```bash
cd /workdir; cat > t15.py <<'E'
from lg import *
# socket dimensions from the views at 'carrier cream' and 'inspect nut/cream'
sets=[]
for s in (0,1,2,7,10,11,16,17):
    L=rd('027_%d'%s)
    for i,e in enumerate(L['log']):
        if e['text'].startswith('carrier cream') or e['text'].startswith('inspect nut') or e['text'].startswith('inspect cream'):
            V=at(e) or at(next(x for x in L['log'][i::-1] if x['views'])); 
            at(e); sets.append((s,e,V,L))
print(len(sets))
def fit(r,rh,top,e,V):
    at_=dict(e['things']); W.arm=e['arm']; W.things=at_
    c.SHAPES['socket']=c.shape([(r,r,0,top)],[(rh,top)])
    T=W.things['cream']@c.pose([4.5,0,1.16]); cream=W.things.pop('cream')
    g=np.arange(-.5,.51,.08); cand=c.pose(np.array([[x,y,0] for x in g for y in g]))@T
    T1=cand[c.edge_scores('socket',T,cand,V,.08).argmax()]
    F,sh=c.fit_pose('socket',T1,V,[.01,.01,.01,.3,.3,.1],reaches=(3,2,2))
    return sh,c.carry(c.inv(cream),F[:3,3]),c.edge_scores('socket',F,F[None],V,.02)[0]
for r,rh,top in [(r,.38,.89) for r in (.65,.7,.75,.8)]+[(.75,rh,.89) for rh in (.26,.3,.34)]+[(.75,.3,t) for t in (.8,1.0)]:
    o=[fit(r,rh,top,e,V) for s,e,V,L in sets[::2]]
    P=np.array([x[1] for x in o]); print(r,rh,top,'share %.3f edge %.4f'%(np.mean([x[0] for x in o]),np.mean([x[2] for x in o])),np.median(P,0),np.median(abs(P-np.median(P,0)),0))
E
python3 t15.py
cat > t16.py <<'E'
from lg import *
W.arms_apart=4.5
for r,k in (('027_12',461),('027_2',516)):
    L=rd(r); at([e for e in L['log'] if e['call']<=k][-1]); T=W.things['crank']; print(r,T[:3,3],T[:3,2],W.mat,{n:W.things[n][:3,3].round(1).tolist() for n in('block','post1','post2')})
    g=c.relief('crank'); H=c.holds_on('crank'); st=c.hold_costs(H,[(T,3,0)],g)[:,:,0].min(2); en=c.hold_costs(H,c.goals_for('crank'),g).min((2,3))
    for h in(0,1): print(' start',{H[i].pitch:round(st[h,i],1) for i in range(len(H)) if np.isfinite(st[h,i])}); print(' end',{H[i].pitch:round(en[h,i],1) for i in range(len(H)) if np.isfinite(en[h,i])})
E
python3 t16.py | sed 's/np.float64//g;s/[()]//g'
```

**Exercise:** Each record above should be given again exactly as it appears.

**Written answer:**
```bash
cd /workdir; cat > t15.py <<'E'
from lg import *
# socket dimensions from the views at 'carrier cream' and 'inspect nut/cream'
sets=[]
for s in (0,1,2,7,10,11,16,17):
    L=rd('027_%d'%s)
    for i,e in enumerate(L['log']):
        if e['text'].startswith('carrier cream') or e['text'].startswith('inspect nut') or e['text'].startswith('inspect cream'):
            V=at(e) or at(next(x for x in L['log'][i::-1] if x['views'])); 
            at(e); sets.append((s,e,V,L))
print(len(sets))
def fit(r,rh,top,e,V):
    at_=dict(e['things']); W.arm=e['arm']; W.things=at_
    c.SHAPES['socket']=c.shape([(r,r,0,top)],[(rh,top)])
    T=W.things['cream']@c.pose([4.5,0,1.16]); cream=W.things.pop('cream')
    g=np.arange(-.5,.51,.08); cand=c.pose(np.array([[x,y,0] for x in g for y in g]))@T
    T1=cand[c.edge_scores('socket',T,cand,V,.08).argmax()]
    F,sh=c.fit_pose('socket',T1,V,[.01,.01,.01,.3,.3,.1],reaches=(3,2,2))
    return sh,c.carry(c.inv(cream),F[:3,3]),c.edge_scores('socket',F,F[None],V,.02)[0]
for r,rh,top in [(r,.38,.89) for r in (.65,.7,.75,.8)]+[(.75,rh,.89) for rh in (.26,.3,.34)]+[(.75,.3,t) for t in (.8,1.0)]:
    o=[fit(r,rh,top,e,V) for s,e,V,L in sets[::2]]
    P=np.array([x[1] for x in o]); print(r,rh,top,'share %.3f edge %.4f'%(np.mean([x[0] for x in o]),np.mean([x[2] for x in o])),np.median(P,0),np.median(abs(P-np.median(P,0)),0))
E
python3 t15.py
cat > t16.py <<'E'
from lg import *
W.arms_apart=4.5
for r,k in (('027_12',461),('027_2',516)):
    L=rd(r); at([e for e in L['log'] if e['call']<=k][-1]); T=W.things['crank']; print(r,T[:3,3],T[:3,2],W.mat,{n:W.things[n][:3,3].round(1).tolist() for n in('block','post1','post2')})
    g=c.relief('crank'); H=c.holds_on('crank'); st=c.hold_costs(H,[(T,3,0)],g)[:,:,0].min(2); en=c.hold_costs(H,c.goals_for('crank'),g).min((2,3))
    for h in(0,1): print(' start',{H[i].pitch:round(st[h,i],1) for i in range(len(H)) if np.isfinite(st[h,i])}); print(' end',{H[i].pitch:round(en[h,i],1) for i in range(len(H)) if np.isfinite(en[h,i])})
E
python3 t16.py | sed 's/np.float64//g;s/[()]//g'
```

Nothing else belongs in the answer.